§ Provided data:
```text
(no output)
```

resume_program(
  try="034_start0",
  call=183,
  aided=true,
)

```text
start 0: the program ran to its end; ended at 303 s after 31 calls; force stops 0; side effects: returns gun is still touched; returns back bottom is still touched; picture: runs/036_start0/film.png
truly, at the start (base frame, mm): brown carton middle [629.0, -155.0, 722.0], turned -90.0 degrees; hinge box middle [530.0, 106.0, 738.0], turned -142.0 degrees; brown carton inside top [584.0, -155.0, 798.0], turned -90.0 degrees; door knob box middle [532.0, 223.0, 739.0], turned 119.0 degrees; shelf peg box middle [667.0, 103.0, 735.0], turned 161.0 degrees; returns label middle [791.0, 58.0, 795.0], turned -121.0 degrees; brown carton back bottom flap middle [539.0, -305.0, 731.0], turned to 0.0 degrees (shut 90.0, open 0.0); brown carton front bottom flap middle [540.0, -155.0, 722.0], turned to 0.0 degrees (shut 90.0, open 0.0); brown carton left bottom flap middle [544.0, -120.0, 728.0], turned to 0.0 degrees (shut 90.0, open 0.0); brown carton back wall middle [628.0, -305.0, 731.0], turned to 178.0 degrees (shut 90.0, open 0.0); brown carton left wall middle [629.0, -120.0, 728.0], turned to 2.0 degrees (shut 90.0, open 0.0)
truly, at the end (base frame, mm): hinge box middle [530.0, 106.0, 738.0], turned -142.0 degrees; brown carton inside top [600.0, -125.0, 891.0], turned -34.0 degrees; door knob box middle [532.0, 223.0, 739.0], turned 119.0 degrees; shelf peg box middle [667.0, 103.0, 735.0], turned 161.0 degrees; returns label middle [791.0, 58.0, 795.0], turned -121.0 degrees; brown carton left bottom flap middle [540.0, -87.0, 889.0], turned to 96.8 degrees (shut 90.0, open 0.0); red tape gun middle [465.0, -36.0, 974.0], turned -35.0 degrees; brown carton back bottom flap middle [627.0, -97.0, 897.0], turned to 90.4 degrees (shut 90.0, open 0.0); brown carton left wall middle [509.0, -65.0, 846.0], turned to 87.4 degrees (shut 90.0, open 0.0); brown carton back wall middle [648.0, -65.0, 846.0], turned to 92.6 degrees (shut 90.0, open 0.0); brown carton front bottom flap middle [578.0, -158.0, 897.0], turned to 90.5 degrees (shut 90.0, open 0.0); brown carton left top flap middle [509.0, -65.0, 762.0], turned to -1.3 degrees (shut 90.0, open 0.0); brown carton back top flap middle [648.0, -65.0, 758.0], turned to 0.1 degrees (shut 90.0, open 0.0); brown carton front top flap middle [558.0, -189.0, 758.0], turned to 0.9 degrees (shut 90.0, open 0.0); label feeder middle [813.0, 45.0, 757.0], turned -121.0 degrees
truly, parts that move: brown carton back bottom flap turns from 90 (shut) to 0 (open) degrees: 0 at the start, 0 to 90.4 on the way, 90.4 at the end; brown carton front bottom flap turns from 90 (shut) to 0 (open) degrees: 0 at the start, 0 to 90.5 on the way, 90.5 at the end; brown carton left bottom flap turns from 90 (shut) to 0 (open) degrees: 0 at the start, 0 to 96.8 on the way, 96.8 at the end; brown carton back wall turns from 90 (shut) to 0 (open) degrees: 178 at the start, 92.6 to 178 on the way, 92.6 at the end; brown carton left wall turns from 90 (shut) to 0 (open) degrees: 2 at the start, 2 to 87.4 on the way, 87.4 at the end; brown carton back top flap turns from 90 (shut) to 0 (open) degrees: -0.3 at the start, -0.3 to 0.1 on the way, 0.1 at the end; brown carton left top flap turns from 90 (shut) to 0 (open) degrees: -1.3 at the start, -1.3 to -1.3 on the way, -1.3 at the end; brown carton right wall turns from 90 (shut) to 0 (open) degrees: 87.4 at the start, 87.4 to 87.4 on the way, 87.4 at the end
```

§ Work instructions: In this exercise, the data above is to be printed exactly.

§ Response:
```text
(no output)
```

resume_program(
  try="034_start0",
  call=183,
  aided=true,
)

```text
start 0: the program ran to its end; ended at 303 s after 31 calls; force stops 0; side effects: returns gun is still touched; returns back bottom is still touched; picture: runs/036_start0/film.png
truly, at the start (base frame, mm): brown carton middle [629.0, -155.0, 722.0], turned -90.0 degrees; hinge box middle [530.0, 106.0, 738.0], turned -142.0 degrees; brown carton inside top [584.0, -155.0, 798.0], turned -90.0 degrees; door knob box middle [532.0, 223.0, 739.0], turned 119.0 degrees; shelf peg box middle [667.0, 103.0, 735.0], turned 161.0 degrees; returns label middle [791.0, 58.0, 795.0], turned -121.0 degrees; brown carton back bottom flap middle [539.0, -305.0, 731.0], turned to 0.0 degrees (shut 90.0, open 0.0); brown carton front bottom flap middle [540.0, -155.0, 722.0], turned to 0.0 degrees (shut 90.0, open 0.0); brown carton left bottom flap middle [544.0, -120.0, 728.0], turned to 0.0 degrees (shut 90.0, open 0.0); brown carton back wall middle [628.0, -305.0, 731.0], turned to 178.0 degrees (shut 90.0, open 0.0); brown carton left wall middle [629.0, -120.0, 728.0], turned to 2.0 degrees (shut 90.0, open 0.0)
truly, at the end (base frame, mm): hinge box middle [530.0, 106.0, 738.0], turned -142.0 degrees; brown carton inside top [600.0, -125.0, 891.0], turned -34.0 degrees; door knob box middle [532.0, 223.0, 739.0], turned 119.0 degrees; shelf peg box middle [667.0, 103.0, 735.0], turned 161.0 degrees; returns label middle [791.0, 58.0, 795.0], turned -121.0 degrees; brown carton left bottom flap middle [540.0, -87.0, 889.0], turned to 96.8 degrees (shut 90.0, open 0.0); red tape gun middle [465.0, -36.0, 974.0], turned -35.0 degrees; brown carton back bottom flap middle [627.0, -97.0, 897.0], turned to 90.4 degrees (shut 90.0, open 0.0); brown carton left wall middle [509.0, -65.0, 846.0], turned to 87.4 degrees (shut 90.0, open 0.0); brown carton back wall middle [648.0, -65.0, 846.0], turned to 92.6 degrees (shut 90.0, open 0.0); brown carton front bottom flap middle [578.0, -158.0, 897.0], turned to 90.5 degrees (shut 90.0, open 0.0); brown carton left top flap middle [509.0, -65.0, 762.0], turned to -1.3 degrees (shut 90.0, open 0.0); brown carton back top flap middle [648.0, -65.0, 758.0], turned to 0.1 degrees (shut 90.0, open 0.0); brown carton front top flap middle [558.0, -189.0, 758.0], turned to 0.9 degrees (shut 90.0, open 0.0); label feeder middle [813.0, 45.0, 757.0], turned -121.0 degrees
truly, parts that move: brown carton back bottom flap turns from 90 (shut) to 0 (open) degrees: 0 at the start, 0 to 90.4 on the way, 90.4 at the end; brown carton front bottom flap turns from 90 (shut) to 0 (open) degrees: 0 at the start, 0 to 90.5 on the way, 90.5 at the end; brown carton left bottom flap turns from 90 (shut) to 0 (open) degrees: 0 at the start, 0 to 96.8 on the way, 96.8 at the end; brown carton back wall turns from 90 (shut) to 0 (open) degrees: 178 at the start, 92.6 to 178 on the way, 92.6 at the end; brown carton left wall turns from 90 (shut) to 0 (open) degrees: 2 at the start, 2 to 87.4 on the way, 87.4 at the end; brown carton back top flap turns from 90 (shut) to 0 (open) degrees: -0.3 at the start, -0.3 to 0.1 on the way, 0.1 at the end; brown carton left top flap turns from 90 (shut) to 0 (open) degrees: -1.3 at the start, -1.3 to -1.3 on the way, -1.3 at the end; brown carton right wall turns from 90 (shut) to 0 (open) degrees: 87.4 at the start, 87.4 to 87.4 on the way, 87.4 at the end
```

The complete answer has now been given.